Amerika-Canada
Het wordt wel duidelijk, wanneer wij de Amerikaanse bladen lezen, dat het gereformeerd kerkelijk leven in Canada wordt geleid door de Christelijke Gereformeerde Kerk in Amerika. Het is deze Kerk, die haar dollars daarheen zendt. Het is deze Kerk, die haar predikanten gaarne ziet heengaan naar dit arbeidsveld. En het is deze zelfde kerk, die haar invloedssfeer laat gelden in het handhaven der leeruitspraken van 1908.
Hier in Holland kunt ge horen, dat men zich daarover niet erg druk maakt, maar dat de emigranten wel zullen bepalen en beslissen, waarlangs de lijnen moeten getrokken.
De tijd zal leren, hoe naief zulk een voorstelling is.
Het is zelfs een belediging voor de Christelijke Gereformeerde Kerk in Amerika, wanneer haar leeruitspraken zouden worden gebagatelliseerd.
Nu is het opmerkelijk, dat in de laatste tijd de Amerikaanse Wachter telkens ingezonden stukken heeft, die ons zeggen, dat de emigranten inderdaad hun stem laten gelden. Het is bijna elke week, dat er een stem gehoord wordt in deze Wachter van iemand, die het niet eens is met de uitspraken van de Christelijke Gereformeerde Kerk aldaar.
Maar het antwoord, dat deze inzenders ontvangen, Iaat aan duidelijkheid niets te wensen over.
Ik ben de Redacteur van de „Vragenbus" dankbaar, dat hij in zijn antwoord geen blad voor zijn mond neemt, noch ook tracht om de moeilijkheid te ontzeilen. In „De Wachter", Weekblad van de Christian Reformed Church van 13 October, schrijft iemand aan de Vragenbus redacteur, dat hij onderscheid maakt tussen „uitwendige heiliging en verbondsheiliging".
Deze verbondsheiliging, zegt inzender, is in verbonds relatie staan met God, geheiligd, afgezonderd, dragers van de beloften Gods. Hij wil dat niet uitgedrukt zien als uitwendige heiliging, maar evenmin als inwendige zaligmakende heiliging, dus wedergeboren.

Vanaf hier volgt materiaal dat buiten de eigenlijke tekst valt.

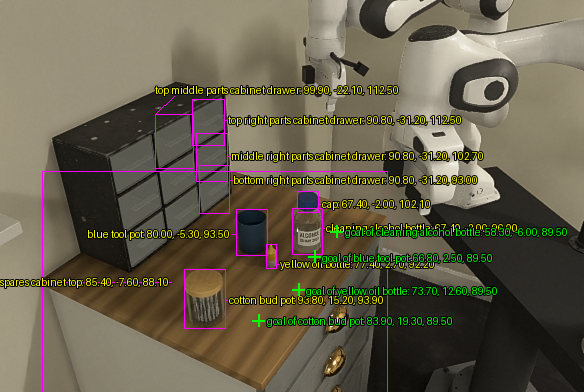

Wat antwoordt nu de Vragenbus redacteur:
„De broeder wil de „verbondsheiliging" niet genoemd hebben „uitwendige" heiliging. Maar uit zijn verklaring volgt toch wel, dat de term „verbondsheiliging" voor hem niet betekent, dat de Kerk van Christus haar leden beschouwen en daarom aanspreken mag als „inwendig" door de vernieuwing des Geestes geheiligd én ingelijfd in het lichaam van Christus. Het Doopsformulier beide in de vragen aan de ouders en in het dankgebed zowel als in het verklarend gedeelte legt op de gelovige gemeente de belijdenis op de lippen, dat wij van nature der verdoemenis in Adam, maar in Christus de genade deelachtig zijn. Onze kinderen, zo wordt daar beleden, de delen in beide: „ zonder hun weten".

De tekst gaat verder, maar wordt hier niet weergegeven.